First of all, your resume must be in a readable format that can be attached to an online application, if needed. Some computer applications will only accept Word, but if the program accepts PDFs, I recommend you convert your document to PDF. Everyone’s computers can access PDFs these days, and your document will stay in the format you created. Secondly, title that document with your first and last name and the word "resume." A document titled “LANL resume” could be overwritten by someone else who applied for the same position with the same document title and your resume will be lost.

Then, you need to look at the job posting. Even if you’ve only got a small newspaper advertisement to go by you can often get a more detailed description from the company’s website or Human Resources office. If nothing else, you can do an Internet search for a similar job description from another company. The first place I look when critiquing a resume is the minimum qualifications for the job.

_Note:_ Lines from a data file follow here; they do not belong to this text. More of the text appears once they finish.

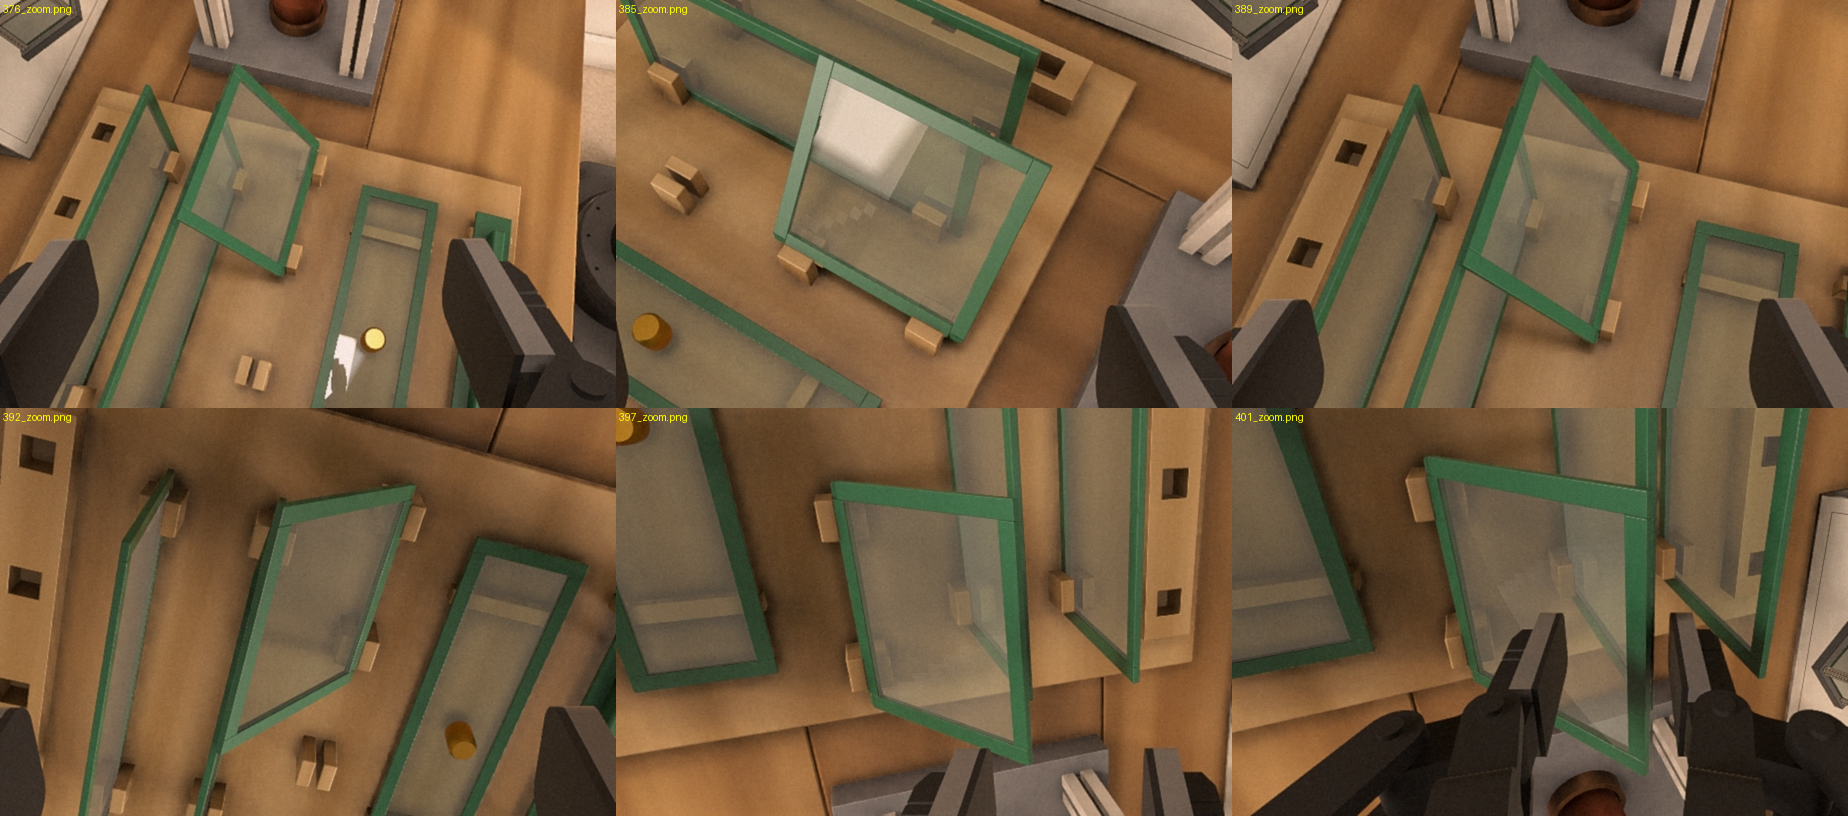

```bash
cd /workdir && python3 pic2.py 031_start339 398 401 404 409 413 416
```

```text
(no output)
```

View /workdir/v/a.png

If your resume doesn’t clearly – and I mean clearly – show that you meet those qualifications, then you’re not likely to get anyone to read your offering any further.

Once you’ve demonstrated that you meet the minimum qualifications, and hopefully many or all of the preferred qualifications, look at the skills and tasks listed in the job description. Computers, Human Resources staff and hiring managers all are looking for key words that show you have what they’re looking for and recognize the language of the career field. You don’t need to copy their sentences verbatim, but you will want to use important words and phrases like “Proficient in Microsoft Office Suite, proprietary databases and Internet research” that show you’re knowledgeable and up-to-date in your skills.

You must customize your resume. Some jobs are so similar you can use the same resume over and over. But not only will you need to be sure you’ve addressed all their stated needs, you may have to dump some of that excess baggage from your career that is of no interest to the employer and may even work against your goal. “But, I worked my butt off for that Master’s degree! I deserve to put it in there,” you might say. Think about this: Is that Master’s degree a job requirement? And if not, could it make the employer think you are overqualified and likely to get bored and leave – or even try to take the boss’s job, instead of concentrating on doing your own well? It’s not dumbing down your resume to leave out irrelevant experiences and achievements. It’s actually being smart to have a resume that shows you’ve got exactly what they need and nothing more to distract or make them doubt you. That’s how to get their attention.